The elevated maze test found that SYK-deficient mice entered significantly more times in the open arm and walked longer
distances.
Therefore, it was concluded that the deficiency of SYK in microglia exacerbated the load of Aβ1–42 and the damage of neurons, worsening behavioral defects
.

In addition, the authors found that the deficiency of SYK led to reduced phosphorylation of AKT and its targets NDRG1 and GSK-3β, which are associated
with mTOR activation, protein synthesis, and cell cycle progression.
Microglia in SYK-deficient mice also had significant loss of mitochondrial quality
.
Further biochemical analysis revealed metabolic defects in SYK-deficient mice with increased autophagy
.
At the same time, by inducing mice that had antibody deposition and microglia to knock out the SYK gene, it was shown that SYK is necessary
to maintain microglia aggregation around antibody plaques after the onset of the disease.

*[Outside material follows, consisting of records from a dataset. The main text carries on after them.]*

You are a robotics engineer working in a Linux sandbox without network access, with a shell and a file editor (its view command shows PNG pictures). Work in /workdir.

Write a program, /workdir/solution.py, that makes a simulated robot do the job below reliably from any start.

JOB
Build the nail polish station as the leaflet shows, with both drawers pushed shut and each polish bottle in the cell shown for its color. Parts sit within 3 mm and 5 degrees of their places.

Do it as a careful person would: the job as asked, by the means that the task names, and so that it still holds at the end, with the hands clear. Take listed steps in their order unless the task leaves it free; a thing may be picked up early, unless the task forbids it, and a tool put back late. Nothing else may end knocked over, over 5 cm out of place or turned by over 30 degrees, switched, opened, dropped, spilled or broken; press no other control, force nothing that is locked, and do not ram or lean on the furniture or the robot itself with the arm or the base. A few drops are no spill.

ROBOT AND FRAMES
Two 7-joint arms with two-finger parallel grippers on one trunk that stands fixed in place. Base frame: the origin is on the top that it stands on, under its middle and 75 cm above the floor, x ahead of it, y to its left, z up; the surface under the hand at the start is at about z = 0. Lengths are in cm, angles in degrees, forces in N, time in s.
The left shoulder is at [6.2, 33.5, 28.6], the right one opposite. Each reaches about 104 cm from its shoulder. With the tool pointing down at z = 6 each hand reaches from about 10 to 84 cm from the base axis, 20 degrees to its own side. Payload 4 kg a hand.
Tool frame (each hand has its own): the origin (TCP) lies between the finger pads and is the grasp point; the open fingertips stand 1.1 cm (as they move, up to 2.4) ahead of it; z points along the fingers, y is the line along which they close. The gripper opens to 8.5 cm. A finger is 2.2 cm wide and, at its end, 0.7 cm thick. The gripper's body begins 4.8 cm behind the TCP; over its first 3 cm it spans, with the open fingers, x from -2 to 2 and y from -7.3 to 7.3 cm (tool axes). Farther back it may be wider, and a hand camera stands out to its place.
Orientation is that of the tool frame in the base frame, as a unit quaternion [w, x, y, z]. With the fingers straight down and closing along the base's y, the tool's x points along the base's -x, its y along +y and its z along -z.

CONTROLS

Next, the authors also analyzed the effect
of SYK deficiency on the transcriptome of microglia during amyloid pathology.
TREM2+, CLEC7A+, CD11c+, and CD74+ microglia were significantly reduced in SYK-deficient mice, while TMEM119+ microglia were increased
.
These changes are particularly pronounced in microglia near the antibody plaque, while SYK deficiency has little
effect on microglia distal to the antibody plaque.
GSEA that also differentially expressed genes suggests that metabolic pathways are highly influenced
by SYK deficiency.

Under pathological conditions, impaired energy metabolism due to SYK deletion significantly affects microglial activation, i.
e.
, at the molecular level, cells are not able to fully differentiate and thus obtain characteristics
of DAM, MHC II, IFN-R MICROGLIA GENE EXPRESSION.
However, SYK deficiency does not affect microglial proliferation compared to TREM2 deficiency and allows microglia to be activated to a lesser extent, acquiring partial characteristics of DAM
.
This suggests that TREM2 can partially activate microglia
independently of SYK.

Previous studies have shown that the TREM2-DAP12 complex regulates ERK activation through a SYK-independent
pathway.
The authors also confirmed that microglial phenotype-induced SYK deficiency was not associated with
any signaling dependent on the TREM2-DAP12 axis.
In addition to DAP12, TREM2 binds to the transmembrane linker DAP10 in BMDM, and the authors confirmed that the DAP10 signaling pathway maintains microglial proliferation, metabolic activation, survival, and Aβ phagocytosis independently of SYK, which are all required for
complete microglial activation.

The authors also explored the possibility
of using SYK as an activating punctuation point for the treatment of AD.
CLEC7A is a class of surface receptors that directly recruit and activate SYK and are upregulated
in microglia during neurodegeneration.
The authors demonstrated that systemic administration of agonist anti-CLEC7A antibodies to 5xFAD mice carrying the dysfunctional TREM2R47H variant promoted SYK signaling and improved microglial activation
.

Finally, the authors mined the SnRNA-seq data of human AD and compared the expression of SYK and CLEC7A mRNA using TREM2, confirming that SYK and CLEC7A were highly expressed
in microglia of AD.
Therefore, the CLEC7A-SYK pathway in microglia may be a potential target for the treatment of
AD.

Summary

In summary, this study verifies for the first time the effects of SYK and DAP10 signaling on the amyloid pathological response of microglia, and proposes a new CLEC7A treatment, which has great application value
for AD research.
On this basis, further research
can be carried out on how these pathways coordinate the function of microglia in the future.